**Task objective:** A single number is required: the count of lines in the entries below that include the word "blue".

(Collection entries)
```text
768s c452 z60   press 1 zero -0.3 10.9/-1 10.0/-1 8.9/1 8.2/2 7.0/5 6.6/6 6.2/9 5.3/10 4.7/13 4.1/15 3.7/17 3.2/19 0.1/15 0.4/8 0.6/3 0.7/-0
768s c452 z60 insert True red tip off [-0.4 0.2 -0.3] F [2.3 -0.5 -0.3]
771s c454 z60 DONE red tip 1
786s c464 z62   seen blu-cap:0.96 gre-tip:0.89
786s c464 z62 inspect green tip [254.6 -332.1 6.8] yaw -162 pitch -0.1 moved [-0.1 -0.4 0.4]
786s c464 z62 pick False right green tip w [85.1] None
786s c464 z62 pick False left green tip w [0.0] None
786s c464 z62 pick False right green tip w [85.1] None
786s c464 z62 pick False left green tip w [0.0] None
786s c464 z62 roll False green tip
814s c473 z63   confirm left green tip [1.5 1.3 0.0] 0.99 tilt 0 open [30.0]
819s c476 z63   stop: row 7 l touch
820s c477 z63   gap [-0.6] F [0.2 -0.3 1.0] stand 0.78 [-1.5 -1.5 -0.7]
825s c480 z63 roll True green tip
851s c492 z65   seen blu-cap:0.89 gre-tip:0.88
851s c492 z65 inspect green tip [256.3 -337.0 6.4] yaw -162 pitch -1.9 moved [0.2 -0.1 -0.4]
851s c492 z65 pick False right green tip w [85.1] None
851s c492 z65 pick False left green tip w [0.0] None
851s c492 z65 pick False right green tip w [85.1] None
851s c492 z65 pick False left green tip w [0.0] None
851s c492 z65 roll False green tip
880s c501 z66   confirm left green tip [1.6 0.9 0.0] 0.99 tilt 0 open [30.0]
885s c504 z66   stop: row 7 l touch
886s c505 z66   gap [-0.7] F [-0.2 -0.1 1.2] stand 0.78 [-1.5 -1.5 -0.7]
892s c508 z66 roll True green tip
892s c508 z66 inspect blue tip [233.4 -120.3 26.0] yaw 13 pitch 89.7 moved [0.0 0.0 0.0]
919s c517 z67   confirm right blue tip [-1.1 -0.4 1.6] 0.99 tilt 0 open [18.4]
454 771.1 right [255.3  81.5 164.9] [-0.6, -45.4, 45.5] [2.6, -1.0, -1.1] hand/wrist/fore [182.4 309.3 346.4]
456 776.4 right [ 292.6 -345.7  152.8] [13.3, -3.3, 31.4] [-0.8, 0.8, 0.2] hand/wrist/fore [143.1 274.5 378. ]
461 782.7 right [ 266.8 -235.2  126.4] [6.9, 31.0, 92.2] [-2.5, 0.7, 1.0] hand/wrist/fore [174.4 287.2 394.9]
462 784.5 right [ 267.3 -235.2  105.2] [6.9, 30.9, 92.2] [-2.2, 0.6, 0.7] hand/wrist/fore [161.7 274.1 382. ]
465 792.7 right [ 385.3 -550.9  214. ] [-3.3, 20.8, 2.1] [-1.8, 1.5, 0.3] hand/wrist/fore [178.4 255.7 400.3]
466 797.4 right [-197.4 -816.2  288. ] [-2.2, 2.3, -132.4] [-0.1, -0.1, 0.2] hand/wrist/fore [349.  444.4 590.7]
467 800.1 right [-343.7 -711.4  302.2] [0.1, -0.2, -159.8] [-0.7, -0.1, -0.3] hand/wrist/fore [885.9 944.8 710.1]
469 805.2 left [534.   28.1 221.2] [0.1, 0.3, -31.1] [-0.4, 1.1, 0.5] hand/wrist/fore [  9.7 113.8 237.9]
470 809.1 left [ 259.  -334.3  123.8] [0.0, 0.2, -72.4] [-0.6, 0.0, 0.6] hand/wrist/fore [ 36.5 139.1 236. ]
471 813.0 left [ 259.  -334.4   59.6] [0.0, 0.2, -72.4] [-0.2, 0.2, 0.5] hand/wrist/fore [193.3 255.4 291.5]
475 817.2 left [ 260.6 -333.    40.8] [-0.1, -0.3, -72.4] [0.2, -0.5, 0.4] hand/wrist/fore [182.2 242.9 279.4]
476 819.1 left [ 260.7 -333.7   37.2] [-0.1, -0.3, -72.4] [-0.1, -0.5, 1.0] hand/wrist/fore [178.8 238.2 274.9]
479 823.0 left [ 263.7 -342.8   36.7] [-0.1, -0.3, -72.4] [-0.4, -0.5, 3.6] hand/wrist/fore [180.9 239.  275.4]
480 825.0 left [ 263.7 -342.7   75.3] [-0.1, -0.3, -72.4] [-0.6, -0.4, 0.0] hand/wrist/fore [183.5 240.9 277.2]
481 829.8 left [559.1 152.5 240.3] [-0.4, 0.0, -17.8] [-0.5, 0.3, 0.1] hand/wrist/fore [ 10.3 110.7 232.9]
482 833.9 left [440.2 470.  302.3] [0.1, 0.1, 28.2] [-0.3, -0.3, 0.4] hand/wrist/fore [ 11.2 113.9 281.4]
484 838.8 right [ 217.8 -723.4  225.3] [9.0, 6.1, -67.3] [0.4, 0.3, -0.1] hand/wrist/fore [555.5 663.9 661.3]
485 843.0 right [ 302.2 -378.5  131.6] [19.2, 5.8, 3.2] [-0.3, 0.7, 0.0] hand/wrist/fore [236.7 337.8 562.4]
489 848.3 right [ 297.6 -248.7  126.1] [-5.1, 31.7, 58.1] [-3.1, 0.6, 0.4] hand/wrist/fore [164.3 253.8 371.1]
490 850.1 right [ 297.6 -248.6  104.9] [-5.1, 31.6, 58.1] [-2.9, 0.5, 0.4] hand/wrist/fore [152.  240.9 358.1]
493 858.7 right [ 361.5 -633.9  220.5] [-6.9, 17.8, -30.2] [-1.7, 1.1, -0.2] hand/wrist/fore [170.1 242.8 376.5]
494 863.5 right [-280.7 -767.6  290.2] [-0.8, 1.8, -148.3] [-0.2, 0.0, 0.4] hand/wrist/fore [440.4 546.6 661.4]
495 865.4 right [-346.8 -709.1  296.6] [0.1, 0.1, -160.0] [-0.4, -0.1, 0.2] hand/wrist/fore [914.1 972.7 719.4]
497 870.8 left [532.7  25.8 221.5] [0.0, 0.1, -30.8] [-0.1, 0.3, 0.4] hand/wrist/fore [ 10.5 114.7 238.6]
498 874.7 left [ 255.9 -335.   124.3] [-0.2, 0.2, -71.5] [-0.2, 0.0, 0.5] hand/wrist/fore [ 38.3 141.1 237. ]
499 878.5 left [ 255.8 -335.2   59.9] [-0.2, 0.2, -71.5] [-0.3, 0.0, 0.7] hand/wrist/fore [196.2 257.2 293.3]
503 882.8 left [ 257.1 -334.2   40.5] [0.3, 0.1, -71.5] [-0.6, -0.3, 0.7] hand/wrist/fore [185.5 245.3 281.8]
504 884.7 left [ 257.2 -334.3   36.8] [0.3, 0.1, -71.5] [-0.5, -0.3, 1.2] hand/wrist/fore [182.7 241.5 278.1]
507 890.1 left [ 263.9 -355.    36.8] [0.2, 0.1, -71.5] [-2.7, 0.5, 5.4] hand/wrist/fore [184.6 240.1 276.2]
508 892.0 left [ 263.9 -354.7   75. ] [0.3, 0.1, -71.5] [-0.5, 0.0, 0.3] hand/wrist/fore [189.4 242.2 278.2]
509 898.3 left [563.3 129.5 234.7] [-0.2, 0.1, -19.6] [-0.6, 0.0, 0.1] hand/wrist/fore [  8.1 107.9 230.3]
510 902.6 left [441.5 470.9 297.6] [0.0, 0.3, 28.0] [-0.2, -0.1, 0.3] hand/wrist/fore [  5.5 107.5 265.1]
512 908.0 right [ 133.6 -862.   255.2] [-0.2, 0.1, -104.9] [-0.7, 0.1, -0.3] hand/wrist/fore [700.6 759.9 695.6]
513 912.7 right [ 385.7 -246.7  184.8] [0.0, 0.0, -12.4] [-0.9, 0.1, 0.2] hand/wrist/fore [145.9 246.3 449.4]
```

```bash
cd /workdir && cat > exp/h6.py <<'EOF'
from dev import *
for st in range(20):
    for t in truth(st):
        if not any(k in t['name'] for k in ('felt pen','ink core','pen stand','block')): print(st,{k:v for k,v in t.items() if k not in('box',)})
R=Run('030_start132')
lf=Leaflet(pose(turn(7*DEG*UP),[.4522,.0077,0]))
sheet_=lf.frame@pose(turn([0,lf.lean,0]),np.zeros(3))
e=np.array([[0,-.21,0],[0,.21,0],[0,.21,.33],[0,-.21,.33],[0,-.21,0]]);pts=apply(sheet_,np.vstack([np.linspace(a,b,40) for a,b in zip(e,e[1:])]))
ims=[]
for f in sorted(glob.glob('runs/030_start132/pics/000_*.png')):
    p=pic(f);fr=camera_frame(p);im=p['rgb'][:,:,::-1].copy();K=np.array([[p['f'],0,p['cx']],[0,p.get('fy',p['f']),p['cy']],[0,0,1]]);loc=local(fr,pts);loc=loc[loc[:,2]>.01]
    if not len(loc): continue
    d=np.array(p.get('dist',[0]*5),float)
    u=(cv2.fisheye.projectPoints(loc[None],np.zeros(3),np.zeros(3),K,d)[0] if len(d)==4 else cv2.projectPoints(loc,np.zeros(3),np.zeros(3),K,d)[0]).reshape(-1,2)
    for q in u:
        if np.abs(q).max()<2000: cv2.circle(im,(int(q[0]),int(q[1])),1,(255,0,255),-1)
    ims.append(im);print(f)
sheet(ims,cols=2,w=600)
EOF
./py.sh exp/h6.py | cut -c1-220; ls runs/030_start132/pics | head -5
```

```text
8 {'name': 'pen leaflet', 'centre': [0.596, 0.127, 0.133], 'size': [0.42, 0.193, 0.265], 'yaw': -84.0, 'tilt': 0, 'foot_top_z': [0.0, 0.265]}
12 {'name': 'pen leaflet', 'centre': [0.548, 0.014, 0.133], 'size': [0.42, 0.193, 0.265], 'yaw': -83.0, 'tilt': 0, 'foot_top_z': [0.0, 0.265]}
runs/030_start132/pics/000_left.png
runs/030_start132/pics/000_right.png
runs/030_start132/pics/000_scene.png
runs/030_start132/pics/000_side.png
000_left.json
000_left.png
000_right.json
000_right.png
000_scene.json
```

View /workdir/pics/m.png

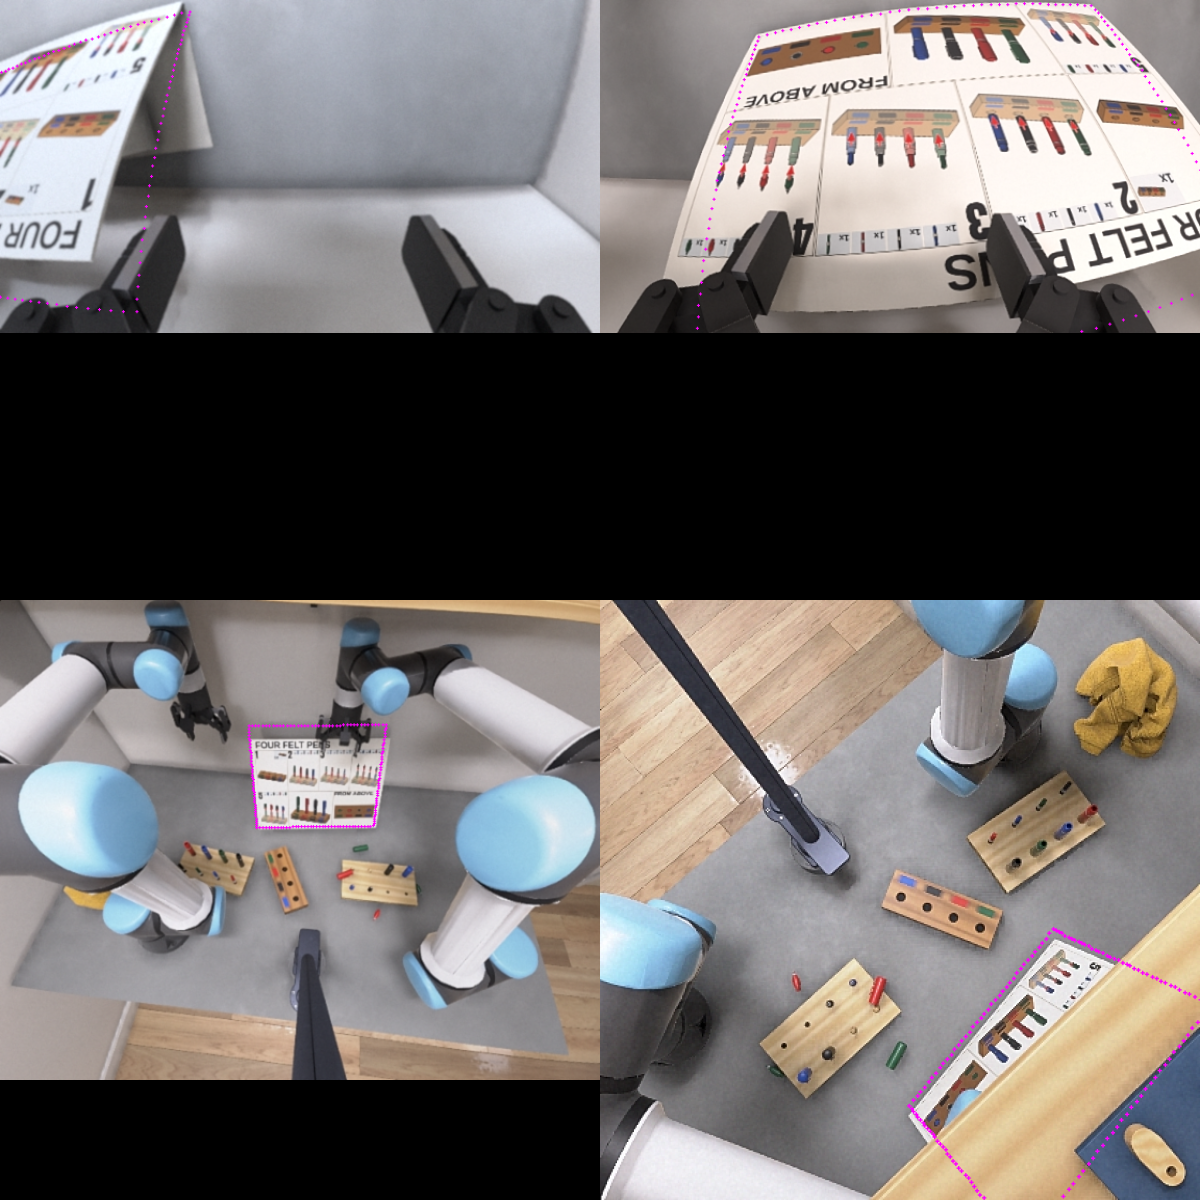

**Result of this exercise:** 2